号称天下皆知的浮云阁自不是浪得虚名,纵是晚些收到消息,落亦生的信仍比柳随风来的早许多。
冷袆进来的时候,苏子澈正看到名单第二页。似乎是什么吸引住了他的目光,苏子澈的手越抓越紧,灼热的目光几乎要将手中的信纸生生捅破。
冷袆注意到他的反常,伸手去拿信纸。一直沉默的苏子澈忽然被这个动作吓了一跳。只见他突然起身,迅速将名单撕成碎片,伸手移向桌上被撞的摇摇欲坠的烛台。
仿佛...那纸上写了什么洪水猛兽,能让他见之方寸大乱,稍有不慎就会坠入深渊。
在僵持的沉默中,剧烈摇晃的烛台兀然跌落。
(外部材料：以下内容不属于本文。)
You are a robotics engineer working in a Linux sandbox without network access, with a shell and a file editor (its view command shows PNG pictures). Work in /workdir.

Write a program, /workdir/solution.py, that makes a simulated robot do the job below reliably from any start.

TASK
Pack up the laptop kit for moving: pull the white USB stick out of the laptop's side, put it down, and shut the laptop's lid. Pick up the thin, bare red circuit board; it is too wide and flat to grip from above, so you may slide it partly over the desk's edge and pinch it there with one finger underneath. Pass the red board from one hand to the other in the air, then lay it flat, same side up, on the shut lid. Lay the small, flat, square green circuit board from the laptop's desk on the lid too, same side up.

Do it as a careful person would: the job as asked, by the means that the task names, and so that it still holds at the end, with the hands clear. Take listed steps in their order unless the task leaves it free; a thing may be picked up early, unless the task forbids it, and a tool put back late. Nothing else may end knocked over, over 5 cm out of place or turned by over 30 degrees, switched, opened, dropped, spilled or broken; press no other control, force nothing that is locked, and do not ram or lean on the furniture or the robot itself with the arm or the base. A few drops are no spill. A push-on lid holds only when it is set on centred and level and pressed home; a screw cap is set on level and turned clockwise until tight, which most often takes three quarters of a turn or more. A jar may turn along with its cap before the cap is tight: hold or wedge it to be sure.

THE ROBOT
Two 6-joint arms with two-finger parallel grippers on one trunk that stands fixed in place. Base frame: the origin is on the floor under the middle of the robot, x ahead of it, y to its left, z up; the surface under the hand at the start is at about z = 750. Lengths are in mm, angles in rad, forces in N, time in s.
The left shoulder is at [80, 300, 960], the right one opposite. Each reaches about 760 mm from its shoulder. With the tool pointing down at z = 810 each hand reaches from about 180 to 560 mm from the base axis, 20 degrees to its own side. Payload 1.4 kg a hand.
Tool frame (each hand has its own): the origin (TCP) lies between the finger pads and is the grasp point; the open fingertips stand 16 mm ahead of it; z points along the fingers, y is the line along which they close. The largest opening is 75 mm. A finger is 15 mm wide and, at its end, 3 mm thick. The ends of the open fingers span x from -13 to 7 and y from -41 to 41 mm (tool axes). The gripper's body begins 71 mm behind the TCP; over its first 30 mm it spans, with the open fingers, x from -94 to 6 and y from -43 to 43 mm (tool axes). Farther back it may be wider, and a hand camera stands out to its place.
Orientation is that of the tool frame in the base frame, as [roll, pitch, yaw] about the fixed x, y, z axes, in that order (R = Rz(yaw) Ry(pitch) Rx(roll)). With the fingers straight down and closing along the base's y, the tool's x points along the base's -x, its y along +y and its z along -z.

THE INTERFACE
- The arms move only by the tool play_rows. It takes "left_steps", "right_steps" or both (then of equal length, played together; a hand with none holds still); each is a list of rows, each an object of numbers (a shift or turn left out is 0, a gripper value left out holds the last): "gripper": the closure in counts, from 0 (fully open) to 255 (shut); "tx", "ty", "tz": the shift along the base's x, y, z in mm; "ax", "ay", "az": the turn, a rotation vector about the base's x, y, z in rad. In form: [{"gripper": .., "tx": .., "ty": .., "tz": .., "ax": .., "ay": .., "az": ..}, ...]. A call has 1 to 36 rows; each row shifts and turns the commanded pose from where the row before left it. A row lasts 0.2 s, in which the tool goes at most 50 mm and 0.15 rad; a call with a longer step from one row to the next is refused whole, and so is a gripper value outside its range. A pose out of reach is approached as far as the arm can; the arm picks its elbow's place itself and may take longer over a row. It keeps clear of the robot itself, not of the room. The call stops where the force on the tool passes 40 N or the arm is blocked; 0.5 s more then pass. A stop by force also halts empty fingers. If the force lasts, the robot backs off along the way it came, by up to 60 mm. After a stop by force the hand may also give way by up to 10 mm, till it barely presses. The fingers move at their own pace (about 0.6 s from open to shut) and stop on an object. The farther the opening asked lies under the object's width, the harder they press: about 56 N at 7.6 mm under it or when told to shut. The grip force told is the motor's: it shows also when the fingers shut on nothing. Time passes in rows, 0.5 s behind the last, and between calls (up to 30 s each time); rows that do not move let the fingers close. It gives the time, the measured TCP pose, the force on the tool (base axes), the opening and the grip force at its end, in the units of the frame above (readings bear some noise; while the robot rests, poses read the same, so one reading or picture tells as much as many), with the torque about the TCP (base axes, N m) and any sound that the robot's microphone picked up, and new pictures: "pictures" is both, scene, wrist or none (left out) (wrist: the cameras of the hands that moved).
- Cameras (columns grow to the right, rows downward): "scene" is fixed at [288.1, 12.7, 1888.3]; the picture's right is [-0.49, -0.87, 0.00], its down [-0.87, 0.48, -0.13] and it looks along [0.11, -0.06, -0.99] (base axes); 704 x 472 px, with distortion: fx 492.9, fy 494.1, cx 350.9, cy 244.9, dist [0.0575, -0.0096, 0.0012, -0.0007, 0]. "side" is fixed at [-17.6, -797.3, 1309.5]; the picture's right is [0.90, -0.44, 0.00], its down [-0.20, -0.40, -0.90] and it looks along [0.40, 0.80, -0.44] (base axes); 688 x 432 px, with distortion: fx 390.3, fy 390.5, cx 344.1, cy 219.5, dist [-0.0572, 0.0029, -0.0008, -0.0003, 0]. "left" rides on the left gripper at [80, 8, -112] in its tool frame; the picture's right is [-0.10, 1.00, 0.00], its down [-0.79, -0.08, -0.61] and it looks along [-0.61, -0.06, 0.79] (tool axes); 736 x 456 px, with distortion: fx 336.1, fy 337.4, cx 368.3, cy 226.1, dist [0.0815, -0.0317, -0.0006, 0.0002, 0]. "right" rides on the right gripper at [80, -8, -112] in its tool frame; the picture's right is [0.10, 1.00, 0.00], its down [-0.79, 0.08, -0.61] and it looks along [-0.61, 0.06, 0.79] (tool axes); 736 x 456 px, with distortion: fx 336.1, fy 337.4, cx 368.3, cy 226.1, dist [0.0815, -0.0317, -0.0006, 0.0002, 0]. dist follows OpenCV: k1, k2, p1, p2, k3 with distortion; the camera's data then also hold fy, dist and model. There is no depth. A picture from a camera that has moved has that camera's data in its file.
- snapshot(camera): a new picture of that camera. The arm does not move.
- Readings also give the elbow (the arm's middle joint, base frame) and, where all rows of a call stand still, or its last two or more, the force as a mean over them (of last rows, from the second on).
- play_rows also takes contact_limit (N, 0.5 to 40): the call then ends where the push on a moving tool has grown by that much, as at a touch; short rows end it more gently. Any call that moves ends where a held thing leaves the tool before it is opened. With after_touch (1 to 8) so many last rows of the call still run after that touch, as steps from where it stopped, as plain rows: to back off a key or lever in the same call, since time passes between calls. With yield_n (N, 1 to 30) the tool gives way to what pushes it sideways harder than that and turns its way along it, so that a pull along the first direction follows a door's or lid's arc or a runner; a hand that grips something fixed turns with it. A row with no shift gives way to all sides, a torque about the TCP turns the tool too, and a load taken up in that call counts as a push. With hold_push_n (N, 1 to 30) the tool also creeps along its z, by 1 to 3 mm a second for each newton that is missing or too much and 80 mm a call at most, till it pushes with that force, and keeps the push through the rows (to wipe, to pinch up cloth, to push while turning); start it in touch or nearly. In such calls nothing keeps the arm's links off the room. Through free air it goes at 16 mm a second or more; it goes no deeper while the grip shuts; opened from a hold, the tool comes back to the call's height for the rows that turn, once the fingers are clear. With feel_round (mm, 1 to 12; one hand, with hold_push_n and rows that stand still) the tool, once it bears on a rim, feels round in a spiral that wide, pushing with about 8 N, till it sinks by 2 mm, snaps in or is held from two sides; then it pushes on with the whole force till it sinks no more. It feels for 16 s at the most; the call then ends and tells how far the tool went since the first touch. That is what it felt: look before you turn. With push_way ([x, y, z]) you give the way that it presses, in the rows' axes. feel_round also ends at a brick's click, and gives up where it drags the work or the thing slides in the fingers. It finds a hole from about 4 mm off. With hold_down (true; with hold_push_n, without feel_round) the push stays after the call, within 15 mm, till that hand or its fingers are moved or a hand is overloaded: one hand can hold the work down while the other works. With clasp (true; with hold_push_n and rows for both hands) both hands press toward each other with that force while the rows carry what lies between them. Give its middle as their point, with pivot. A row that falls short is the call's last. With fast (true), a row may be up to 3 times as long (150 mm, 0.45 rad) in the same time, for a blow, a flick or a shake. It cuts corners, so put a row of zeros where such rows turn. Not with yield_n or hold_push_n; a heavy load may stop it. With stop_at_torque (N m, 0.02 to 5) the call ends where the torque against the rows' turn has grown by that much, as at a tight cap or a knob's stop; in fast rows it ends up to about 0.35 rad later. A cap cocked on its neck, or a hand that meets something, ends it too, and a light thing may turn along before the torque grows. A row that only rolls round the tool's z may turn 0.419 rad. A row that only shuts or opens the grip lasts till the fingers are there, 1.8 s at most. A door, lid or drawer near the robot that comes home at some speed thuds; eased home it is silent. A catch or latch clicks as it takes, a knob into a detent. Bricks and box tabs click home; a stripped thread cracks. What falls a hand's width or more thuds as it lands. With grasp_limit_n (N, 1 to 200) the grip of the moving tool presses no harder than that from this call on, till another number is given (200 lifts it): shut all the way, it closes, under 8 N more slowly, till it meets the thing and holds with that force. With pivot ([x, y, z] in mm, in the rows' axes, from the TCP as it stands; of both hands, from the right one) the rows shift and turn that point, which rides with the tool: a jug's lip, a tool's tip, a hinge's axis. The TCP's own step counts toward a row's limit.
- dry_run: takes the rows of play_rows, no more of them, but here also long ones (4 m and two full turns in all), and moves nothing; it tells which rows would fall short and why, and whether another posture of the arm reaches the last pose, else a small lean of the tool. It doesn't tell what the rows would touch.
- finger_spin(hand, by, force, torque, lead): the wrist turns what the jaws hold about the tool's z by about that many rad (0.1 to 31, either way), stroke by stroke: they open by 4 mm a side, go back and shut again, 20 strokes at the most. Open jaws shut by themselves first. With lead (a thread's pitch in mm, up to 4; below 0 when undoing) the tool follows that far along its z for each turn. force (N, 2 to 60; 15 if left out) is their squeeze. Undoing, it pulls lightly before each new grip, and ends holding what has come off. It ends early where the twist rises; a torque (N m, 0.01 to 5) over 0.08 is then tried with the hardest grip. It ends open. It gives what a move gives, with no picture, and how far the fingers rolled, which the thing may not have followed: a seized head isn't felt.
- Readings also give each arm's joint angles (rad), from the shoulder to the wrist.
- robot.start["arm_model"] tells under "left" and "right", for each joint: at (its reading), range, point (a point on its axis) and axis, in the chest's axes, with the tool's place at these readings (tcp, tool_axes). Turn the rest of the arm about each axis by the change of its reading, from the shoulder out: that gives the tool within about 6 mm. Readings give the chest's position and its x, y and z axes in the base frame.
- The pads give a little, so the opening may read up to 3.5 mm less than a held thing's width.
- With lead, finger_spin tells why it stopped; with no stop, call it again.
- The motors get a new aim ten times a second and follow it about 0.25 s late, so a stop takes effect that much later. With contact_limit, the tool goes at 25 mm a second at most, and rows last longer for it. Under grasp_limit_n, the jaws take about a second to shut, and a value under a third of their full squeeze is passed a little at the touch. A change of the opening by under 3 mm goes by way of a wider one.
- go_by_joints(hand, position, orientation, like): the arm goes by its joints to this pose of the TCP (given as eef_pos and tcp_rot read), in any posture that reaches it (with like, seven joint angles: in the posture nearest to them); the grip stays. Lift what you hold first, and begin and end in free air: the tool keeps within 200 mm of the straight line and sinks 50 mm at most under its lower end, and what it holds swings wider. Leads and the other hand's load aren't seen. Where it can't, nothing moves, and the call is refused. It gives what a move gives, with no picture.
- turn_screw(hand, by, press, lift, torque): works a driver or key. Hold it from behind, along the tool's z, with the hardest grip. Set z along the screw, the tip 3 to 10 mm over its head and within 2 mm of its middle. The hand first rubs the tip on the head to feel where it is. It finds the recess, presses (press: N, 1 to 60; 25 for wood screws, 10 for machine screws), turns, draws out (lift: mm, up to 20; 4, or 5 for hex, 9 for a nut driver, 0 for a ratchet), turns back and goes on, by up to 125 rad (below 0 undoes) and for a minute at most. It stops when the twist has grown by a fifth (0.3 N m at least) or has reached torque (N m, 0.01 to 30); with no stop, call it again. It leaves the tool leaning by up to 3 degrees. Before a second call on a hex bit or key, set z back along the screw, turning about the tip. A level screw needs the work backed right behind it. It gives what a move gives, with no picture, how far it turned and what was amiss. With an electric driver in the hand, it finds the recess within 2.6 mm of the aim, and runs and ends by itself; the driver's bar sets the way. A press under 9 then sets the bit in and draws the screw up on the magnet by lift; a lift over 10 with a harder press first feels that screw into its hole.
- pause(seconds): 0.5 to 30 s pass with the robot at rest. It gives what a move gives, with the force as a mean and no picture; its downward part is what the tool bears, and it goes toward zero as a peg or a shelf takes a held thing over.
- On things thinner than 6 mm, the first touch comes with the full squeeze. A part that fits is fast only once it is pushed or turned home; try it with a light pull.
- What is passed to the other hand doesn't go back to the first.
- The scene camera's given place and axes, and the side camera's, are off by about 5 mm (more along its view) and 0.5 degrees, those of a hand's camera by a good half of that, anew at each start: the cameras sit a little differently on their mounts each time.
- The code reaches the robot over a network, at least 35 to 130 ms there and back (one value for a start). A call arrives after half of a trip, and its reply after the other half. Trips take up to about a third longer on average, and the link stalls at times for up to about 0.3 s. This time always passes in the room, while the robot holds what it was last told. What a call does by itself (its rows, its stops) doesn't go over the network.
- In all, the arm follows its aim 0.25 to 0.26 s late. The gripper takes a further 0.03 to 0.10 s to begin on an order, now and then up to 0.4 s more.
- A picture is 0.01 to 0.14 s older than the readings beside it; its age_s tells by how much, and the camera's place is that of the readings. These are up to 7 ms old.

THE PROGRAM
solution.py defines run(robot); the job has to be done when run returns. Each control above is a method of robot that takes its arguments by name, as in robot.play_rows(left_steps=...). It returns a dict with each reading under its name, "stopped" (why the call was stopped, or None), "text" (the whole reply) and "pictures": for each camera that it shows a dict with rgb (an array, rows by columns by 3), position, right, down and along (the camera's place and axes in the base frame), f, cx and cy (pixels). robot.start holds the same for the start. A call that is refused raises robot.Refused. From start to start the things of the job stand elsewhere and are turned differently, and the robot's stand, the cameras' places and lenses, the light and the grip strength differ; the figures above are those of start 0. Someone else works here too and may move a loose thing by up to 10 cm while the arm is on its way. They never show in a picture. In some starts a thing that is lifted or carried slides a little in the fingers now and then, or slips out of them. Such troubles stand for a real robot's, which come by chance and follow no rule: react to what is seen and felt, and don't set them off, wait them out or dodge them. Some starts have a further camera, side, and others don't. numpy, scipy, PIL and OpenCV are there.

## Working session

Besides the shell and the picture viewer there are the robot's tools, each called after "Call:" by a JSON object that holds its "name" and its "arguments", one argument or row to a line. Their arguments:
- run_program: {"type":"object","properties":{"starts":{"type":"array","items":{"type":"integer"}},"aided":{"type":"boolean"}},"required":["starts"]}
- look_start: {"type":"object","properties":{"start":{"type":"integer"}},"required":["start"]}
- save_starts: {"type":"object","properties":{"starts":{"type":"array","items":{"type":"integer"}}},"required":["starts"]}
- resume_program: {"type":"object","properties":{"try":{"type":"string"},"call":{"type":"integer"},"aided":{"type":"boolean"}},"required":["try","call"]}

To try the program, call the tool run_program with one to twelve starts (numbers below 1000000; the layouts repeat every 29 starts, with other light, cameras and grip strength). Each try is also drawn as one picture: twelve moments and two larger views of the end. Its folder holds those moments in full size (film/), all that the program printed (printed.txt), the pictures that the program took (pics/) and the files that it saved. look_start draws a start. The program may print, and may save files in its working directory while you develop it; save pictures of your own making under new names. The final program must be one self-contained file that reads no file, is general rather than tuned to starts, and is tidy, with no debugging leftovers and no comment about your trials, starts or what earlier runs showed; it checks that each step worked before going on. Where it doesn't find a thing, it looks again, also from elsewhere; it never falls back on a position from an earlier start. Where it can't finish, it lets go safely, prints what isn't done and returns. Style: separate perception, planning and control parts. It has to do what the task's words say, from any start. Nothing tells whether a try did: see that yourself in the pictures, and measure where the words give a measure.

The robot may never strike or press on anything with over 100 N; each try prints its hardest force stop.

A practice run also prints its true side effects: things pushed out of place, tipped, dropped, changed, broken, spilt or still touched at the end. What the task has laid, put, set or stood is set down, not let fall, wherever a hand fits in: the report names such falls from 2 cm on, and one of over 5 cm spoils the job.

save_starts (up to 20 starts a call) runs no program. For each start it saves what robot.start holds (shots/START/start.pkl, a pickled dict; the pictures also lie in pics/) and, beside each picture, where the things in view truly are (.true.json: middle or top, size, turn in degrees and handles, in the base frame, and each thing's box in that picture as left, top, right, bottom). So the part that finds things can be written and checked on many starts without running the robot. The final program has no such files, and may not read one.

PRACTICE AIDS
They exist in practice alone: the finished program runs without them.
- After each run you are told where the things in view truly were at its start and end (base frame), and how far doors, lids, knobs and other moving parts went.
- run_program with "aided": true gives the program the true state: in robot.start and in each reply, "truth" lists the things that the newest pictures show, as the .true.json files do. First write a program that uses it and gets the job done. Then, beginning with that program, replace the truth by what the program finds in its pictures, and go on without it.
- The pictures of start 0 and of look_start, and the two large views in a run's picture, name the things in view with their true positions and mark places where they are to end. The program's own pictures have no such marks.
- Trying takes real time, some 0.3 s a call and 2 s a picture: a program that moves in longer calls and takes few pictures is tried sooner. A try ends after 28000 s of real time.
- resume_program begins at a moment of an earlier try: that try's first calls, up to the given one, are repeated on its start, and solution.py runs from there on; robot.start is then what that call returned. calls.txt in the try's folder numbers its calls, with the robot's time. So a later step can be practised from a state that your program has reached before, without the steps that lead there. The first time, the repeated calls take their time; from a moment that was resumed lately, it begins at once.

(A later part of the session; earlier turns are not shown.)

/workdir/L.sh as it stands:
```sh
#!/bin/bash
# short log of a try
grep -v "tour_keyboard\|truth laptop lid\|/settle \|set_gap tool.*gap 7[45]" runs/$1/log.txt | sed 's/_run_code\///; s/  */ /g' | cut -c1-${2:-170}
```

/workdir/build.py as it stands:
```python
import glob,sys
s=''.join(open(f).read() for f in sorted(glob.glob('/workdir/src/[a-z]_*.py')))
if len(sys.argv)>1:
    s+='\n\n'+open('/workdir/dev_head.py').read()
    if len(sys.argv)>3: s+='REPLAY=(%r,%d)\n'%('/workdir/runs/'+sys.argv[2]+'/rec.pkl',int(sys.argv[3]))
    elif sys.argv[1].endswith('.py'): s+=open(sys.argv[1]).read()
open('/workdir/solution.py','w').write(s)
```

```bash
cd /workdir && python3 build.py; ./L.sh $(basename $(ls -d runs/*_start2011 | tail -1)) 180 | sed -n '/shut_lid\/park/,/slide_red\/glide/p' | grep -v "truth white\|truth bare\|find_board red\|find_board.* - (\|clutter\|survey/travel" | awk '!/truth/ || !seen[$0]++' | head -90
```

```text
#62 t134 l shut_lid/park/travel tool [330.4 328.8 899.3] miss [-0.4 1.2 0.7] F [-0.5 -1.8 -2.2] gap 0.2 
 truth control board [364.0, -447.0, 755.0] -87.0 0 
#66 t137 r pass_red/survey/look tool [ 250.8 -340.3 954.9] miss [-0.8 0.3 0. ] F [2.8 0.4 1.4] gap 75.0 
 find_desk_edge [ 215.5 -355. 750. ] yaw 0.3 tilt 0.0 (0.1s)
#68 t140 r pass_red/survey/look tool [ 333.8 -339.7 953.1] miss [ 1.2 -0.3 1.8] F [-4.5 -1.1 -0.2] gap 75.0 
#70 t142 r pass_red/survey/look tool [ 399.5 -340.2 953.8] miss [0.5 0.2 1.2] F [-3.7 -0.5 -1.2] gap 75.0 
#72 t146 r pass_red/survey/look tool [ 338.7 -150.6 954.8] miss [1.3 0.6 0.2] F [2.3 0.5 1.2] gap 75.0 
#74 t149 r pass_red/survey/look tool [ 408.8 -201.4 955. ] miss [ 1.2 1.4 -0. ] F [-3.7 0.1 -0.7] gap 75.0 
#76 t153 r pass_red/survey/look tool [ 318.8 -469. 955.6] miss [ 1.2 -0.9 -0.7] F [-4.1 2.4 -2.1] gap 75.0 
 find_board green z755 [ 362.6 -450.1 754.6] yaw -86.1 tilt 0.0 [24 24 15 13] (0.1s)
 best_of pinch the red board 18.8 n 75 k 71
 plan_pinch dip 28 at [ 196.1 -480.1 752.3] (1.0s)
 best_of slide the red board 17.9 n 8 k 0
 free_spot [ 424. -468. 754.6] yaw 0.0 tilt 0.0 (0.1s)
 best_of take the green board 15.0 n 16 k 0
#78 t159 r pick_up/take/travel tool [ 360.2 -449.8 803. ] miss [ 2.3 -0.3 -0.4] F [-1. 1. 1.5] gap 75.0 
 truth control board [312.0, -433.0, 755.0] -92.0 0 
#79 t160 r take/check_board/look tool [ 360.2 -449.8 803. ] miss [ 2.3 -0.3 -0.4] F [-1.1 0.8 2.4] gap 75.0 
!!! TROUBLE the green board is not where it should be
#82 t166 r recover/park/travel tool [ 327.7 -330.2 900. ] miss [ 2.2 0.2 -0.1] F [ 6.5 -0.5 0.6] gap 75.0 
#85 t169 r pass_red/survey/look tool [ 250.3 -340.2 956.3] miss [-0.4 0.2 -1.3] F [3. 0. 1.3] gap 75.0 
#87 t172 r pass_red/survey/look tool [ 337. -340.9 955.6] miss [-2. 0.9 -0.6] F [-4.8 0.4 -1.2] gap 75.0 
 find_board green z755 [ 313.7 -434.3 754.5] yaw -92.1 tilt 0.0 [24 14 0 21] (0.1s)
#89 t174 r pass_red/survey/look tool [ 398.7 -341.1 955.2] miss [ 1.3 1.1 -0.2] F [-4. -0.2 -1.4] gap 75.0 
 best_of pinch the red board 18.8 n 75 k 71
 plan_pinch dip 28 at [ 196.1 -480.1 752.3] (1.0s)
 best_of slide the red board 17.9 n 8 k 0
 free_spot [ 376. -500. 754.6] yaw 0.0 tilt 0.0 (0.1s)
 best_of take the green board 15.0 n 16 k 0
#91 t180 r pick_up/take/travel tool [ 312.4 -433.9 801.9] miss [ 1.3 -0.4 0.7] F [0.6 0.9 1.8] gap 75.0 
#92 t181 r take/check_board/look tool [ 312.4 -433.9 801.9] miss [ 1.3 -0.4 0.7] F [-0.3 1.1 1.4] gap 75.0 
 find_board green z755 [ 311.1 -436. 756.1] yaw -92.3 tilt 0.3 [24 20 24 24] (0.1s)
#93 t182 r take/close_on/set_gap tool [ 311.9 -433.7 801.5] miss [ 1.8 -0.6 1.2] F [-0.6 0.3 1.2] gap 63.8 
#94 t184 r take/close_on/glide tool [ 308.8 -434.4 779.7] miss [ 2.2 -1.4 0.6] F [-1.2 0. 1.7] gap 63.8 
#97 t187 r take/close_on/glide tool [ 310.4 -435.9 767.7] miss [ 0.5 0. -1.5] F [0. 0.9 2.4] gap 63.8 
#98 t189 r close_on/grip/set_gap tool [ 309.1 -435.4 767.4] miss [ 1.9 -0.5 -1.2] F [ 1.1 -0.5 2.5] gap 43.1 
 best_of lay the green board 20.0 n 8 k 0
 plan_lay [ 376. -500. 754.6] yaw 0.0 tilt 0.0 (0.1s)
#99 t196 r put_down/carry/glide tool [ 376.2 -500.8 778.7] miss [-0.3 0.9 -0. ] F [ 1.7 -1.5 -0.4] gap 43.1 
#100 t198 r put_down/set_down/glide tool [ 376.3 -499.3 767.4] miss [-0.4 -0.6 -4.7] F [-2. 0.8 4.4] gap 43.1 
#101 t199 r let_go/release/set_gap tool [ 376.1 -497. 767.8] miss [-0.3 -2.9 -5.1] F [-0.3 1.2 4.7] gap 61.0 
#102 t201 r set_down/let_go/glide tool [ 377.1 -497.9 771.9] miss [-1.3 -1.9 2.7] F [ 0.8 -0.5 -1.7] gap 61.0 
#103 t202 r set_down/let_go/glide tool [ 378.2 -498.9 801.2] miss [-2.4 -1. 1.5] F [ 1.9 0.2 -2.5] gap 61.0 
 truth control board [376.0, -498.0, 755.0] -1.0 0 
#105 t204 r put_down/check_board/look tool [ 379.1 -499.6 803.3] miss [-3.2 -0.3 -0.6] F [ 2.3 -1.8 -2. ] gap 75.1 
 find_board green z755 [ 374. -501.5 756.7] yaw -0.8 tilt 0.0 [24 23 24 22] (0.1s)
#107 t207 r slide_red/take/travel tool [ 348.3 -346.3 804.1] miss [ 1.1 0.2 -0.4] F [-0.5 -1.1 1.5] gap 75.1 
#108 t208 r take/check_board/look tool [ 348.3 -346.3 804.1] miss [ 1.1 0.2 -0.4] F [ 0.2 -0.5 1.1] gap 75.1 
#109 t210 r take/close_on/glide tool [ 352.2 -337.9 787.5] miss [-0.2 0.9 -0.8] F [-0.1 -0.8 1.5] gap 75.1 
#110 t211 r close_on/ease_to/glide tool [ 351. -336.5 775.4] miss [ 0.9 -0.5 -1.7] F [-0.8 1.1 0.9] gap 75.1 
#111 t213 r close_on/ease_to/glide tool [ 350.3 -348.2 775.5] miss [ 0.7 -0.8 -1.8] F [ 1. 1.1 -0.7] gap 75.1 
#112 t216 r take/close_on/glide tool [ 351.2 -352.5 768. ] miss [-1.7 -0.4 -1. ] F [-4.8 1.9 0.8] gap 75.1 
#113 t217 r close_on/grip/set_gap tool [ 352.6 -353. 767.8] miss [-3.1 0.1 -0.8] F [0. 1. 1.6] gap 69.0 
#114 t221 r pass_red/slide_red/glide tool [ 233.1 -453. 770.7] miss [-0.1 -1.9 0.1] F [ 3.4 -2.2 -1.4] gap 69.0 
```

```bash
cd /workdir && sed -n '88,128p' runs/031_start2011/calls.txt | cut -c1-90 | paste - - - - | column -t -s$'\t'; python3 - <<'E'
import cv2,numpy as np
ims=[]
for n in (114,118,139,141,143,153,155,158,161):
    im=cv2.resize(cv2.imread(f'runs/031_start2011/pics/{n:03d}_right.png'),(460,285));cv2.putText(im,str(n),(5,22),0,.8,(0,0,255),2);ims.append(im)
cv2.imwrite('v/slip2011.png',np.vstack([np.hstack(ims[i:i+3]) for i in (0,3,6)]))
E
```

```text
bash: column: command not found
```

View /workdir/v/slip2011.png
炽热的烛焰燃着信纸,将黄杨木的桌子烧的焦黑,逐步向外,蔓延到桌脚。
慕桑剑泠然出鞘,内力带起强劲寒风瞬间扑灭了烛焰。冷袆将失魂落魄的苏子澈拽到一边,看着他微微烧焦的衣角和明显烫伤的手心,紧紧皱着眉。
“你很少如此失常。发生什么事了?”
“无事。”
苏子澈冷漠的回答,抓起一旁的断月便朝门外走去,却被冷袆执剑拦住。
“你都快把整个屋子点了,还跟我说无事?”
面对冷袆的质问,苏子澈眉眼间全是掩不住的凉意“我说了,无事。我出去一趟,任何人都不许跟着,违者逐出寂影宗!”
冷袆伸出的手僵在原地,在苏子澈冷漠如冰的语气中无力地落下。
“那...夜晚风冷,早去早回。”
苏子澈没说话,只是更用力的抓紧了手中的断月剑,微微点了点头。
醉白亭内,苏子澈自斟自饮,背影说不出来的孤寂。
楚孟来时,看着桌上东倒西歪的酒壶,撇了撇嘴“苏大宗主擅闯皇宫又贸然留信,不会就是为了让我看你在这喝酒吧?”
“你来了。”苏子澈转过身来,声音有些冷淡“我找你来,自然是有事要问。”
“这么急匆匆的找我,想必也是出了大事。”楚孟坐下叹了口气“是案子出了问题还是身份有了纰漏?总不会是寂影宗那边出事了吧。”
见苏子澈一直摇头不语,楚孟语气微微急了些“阿澈,你也知道我如今身份受限,出宫一次不容易。时间紧迫,你有什么事赶紧说。”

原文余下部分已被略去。